Mabel could easily be positioned as the kind of impossibly hip, droll Millennial that Baby Boomers (and probably a lot of Gen Xers) fear and therefore like to blame for everything. Only Murders is more generous with its characters (on both sides of the age gap) than that, and more ambitious in its storytelling. Mabel benefits just as much from the relationship with fellow podcasters; in particular, her friendship with Charles, who insists he’s alone by choice as a means to protect himself, underlines just how emotionally shuttered she’s become. It’s part of what helps her reconnect with a childhood friend, Oscar (Aaron Dominguez), whose return midseason destabilizes the group a bit.
It certainly doesn’t hurt that Mabel’s compatriots in crime-podcasting are played by such inveterate charmers as Martin and Short. One of Only Murders’ greatest and most abundant pleasures is watching Oliver “note” Charles to death (figuratively, of course); there’s no line reading good enough for the fictional director of the Splash musical. On the surface, these are roles that don’t seem to require much stretching for the frequent co-stars and longtime friends: Martin is reliably great as a strait-laced man who really only needs the slightest of pushes to go over the edge, while Short plays to the rafters in an effort to drown out his character’s deep-seated insecurities. But they find poignant new notes in these deceptively familiar tunes (their off-the-cuff ode to Long Island in episode four notwithstanding).
Only Murders marks more of a departure for Gomez, who went from Waverly Place to pop stardom before signing on to co-lead (and co-executive produce) this giddy sendup of true-crime obsession. But Gomez is right at home in a cast with two comedic legends, even as she stakes out territory all her own, stomping down the New York streets in her “armor” (sunglasses, headphones, chic coat after chic coat). The Disney alum’s deadpan is more fearsome than whatever’s going on at the Arconia. When she cracks that “old white guys are only afraid of colon cancer and societal change,” you kind of want to offer Oliver and Charles some salve.
All the ribbing is ultimately good-natured, no matter whose turn it is to be taken down a peg.
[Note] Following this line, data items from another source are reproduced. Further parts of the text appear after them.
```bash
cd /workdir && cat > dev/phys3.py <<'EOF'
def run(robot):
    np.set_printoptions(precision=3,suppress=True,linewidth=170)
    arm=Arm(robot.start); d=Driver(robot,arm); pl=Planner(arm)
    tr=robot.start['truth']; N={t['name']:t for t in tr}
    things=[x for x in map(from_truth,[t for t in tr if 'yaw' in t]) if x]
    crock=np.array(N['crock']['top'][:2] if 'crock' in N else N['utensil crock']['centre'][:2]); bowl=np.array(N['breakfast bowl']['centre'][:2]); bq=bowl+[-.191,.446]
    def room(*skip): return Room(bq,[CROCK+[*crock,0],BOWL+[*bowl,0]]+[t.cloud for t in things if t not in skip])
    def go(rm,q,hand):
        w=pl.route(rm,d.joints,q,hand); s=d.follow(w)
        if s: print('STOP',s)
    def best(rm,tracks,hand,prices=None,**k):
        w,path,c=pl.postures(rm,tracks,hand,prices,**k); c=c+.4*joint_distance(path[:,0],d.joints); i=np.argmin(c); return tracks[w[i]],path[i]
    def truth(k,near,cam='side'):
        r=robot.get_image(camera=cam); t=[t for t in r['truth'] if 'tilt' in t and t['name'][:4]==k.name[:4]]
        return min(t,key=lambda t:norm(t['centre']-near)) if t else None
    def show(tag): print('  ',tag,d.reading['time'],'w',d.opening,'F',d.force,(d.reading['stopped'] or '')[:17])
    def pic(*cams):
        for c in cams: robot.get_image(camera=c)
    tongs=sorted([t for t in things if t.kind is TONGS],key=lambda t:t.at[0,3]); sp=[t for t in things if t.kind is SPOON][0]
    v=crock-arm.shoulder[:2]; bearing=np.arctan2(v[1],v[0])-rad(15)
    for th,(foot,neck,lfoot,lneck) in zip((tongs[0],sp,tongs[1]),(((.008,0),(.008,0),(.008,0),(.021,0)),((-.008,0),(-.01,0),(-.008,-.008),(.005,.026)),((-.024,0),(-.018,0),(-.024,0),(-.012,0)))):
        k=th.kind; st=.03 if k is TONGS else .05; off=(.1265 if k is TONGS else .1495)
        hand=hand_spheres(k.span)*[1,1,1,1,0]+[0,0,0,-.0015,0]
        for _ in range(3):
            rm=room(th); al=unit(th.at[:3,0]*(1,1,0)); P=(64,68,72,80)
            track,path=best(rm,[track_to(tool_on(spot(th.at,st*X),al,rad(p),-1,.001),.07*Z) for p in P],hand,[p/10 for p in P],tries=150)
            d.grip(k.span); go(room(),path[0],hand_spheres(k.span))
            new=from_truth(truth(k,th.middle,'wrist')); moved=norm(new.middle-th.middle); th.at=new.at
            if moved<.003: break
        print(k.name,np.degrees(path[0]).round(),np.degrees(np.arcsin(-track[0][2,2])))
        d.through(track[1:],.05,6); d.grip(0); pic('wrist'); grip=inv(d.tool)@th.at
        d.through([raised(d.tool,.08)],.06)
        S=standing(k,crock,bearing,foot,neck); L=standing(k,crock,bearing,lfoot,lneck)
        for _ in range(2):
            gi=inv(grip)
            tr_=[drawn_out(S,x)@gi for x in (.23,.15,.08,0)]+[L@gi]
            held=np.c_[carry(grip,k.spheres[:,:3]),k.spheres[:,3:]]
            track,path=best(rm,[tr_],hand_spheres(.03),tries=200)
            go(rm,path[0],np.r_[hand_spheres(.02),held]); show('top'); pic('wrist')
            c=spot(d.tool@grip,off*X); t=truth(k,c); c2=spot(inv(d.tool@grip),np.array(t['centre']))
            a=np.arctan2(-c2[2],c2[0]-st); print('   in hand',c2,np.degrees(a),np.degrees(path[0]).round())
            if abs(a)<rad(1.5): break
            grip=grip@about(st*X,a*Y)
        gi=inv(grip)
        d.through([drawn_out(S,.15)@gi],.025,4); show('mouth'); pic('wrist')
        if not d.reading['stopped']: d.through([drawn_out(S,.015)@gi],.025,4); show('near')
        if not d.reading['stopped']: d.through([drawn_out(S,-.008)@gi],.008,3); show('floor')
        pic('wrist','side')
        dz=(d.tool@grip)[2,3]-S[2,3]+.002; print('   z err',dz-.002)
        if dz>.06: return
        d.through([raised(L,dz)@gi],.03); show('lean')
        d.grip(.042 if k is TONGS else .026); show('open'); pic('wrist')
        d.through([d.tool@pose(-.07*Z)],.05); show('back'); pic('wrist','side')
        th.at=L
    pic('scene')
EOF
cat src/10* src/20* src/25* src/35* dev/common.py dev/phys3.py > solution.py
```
Even the podcast parody, spot-on as it is—at one point, Charles exclaims he’s “fallen in love with so many dead people” because of the true-crime genre—isn’t meant to really take aficionados to task. (Still, one of the best jokes in the premiere involves the fake sponsors for the fake Serial podcast.) Only Murders In The Building engenders curiosity, first and foremost, whether it’s about your neighbors, what’s in the cultural zeitgeist (be it a podcast or the latest murder mystery show), or why someone might keep others at arm’s length. If you find personal revelations as thrilling as the resolution of a crime, it could even become your next TV obsession.